Lourenço JS, Maylor EA. Int. J. Environ. Res. Public Health 2015; 12(6): 6523-6541.

Affiliation

Department of Psychology, University of Warwick, Coventry CV4 7AL, UK. e.a.maylor@warwick.ac.uk.

Copyright

(Copyright © 2015, MDPI: Multidisciplinary Digital Publishing Institute)

DOI

10.3390/ijerph120606523

PMID

26067988

Abstract

Evidence is accumulating to show that age-related increases in susceptibility to distracting information can benefit older more than young adults in several cognitive tasks. Here we focus on prospective memory (i.e., remembering to carry out future intentions) and examine the effect of presenting distracting information that is intention-related as a function of age. Young and older adults performed an ongoing 1-back working memory task to a rapid stream of pictures superimposed with to-be-ignored letter strings. Participants were additionally instructed to respond to target pictures (namely, animals) and, for half of the participants, some strings prior to the targets were intention-related words (i.e., animals).

RESULTS showed that presenting intention-related distracting information during the ongoing task was particularly advantageous for target detection in older compared to young adults.
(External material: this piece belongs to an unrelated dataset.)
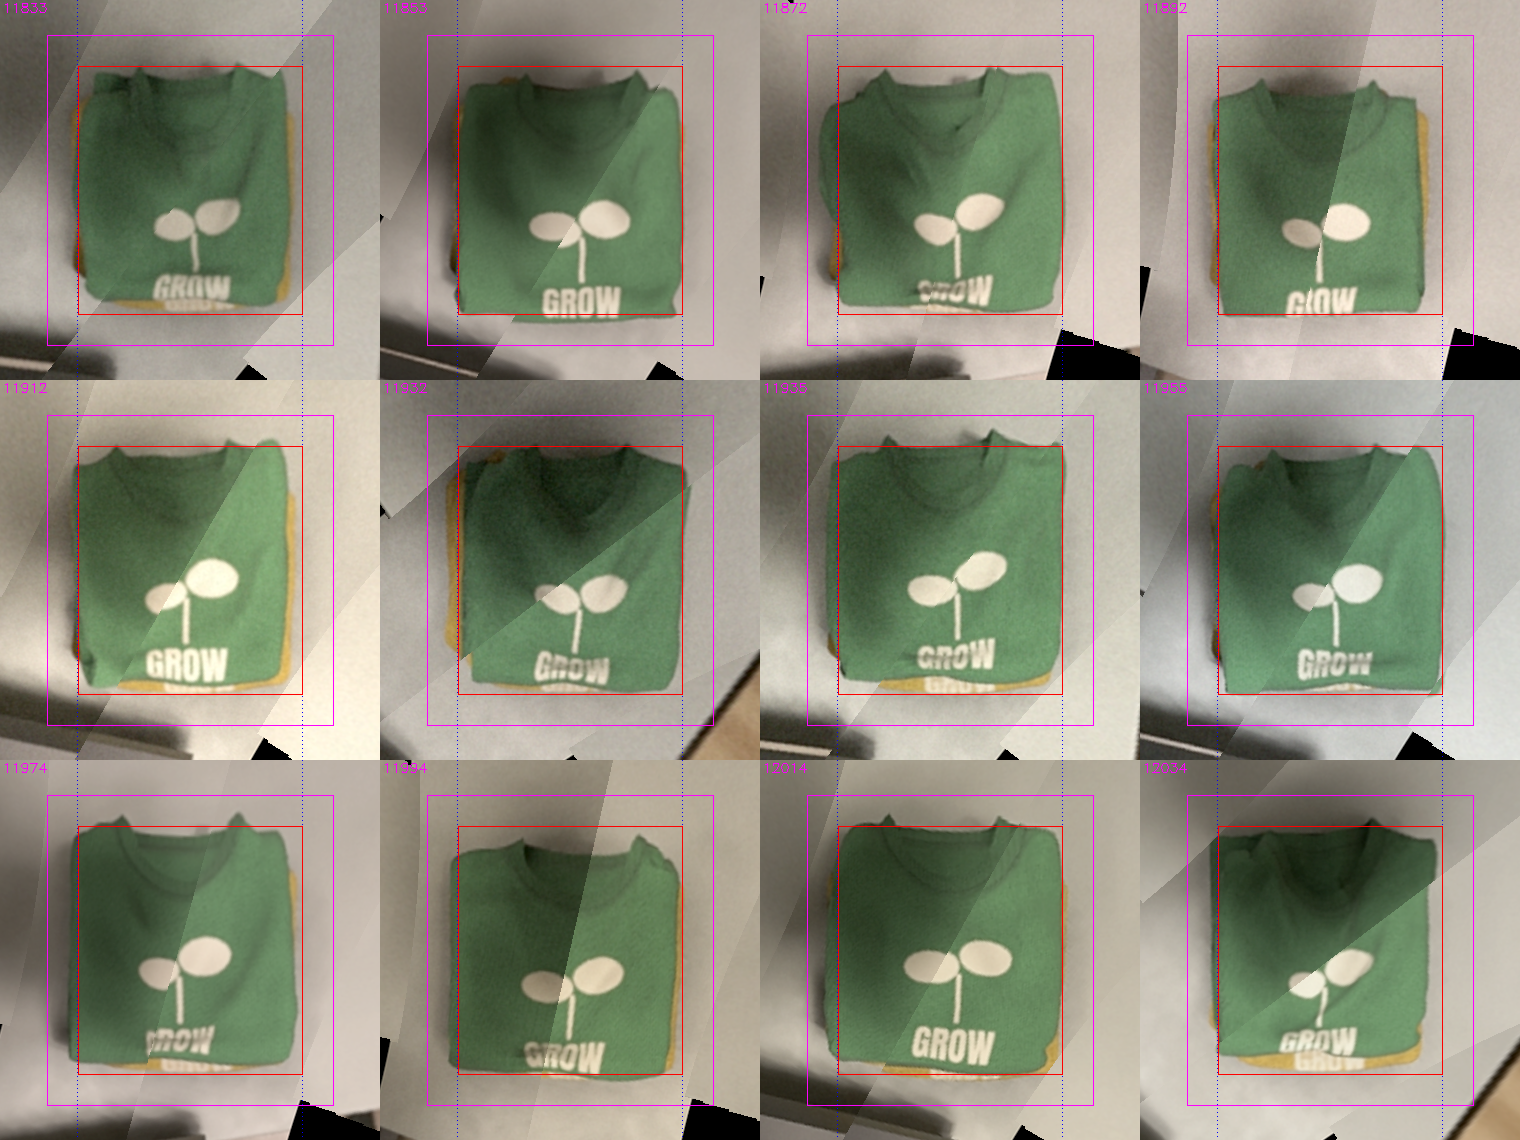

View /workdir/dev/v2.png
Moreover, a prospective memory benefit was observed even for older adults who showed no explicit memory for the target distracter words. We speculate that intention-related distracter information enhanced the accessibility of the prospective memory task and suggest that when distracting information holds relevance to intentions it can serve a compensatory role in prospective remembering in older adults.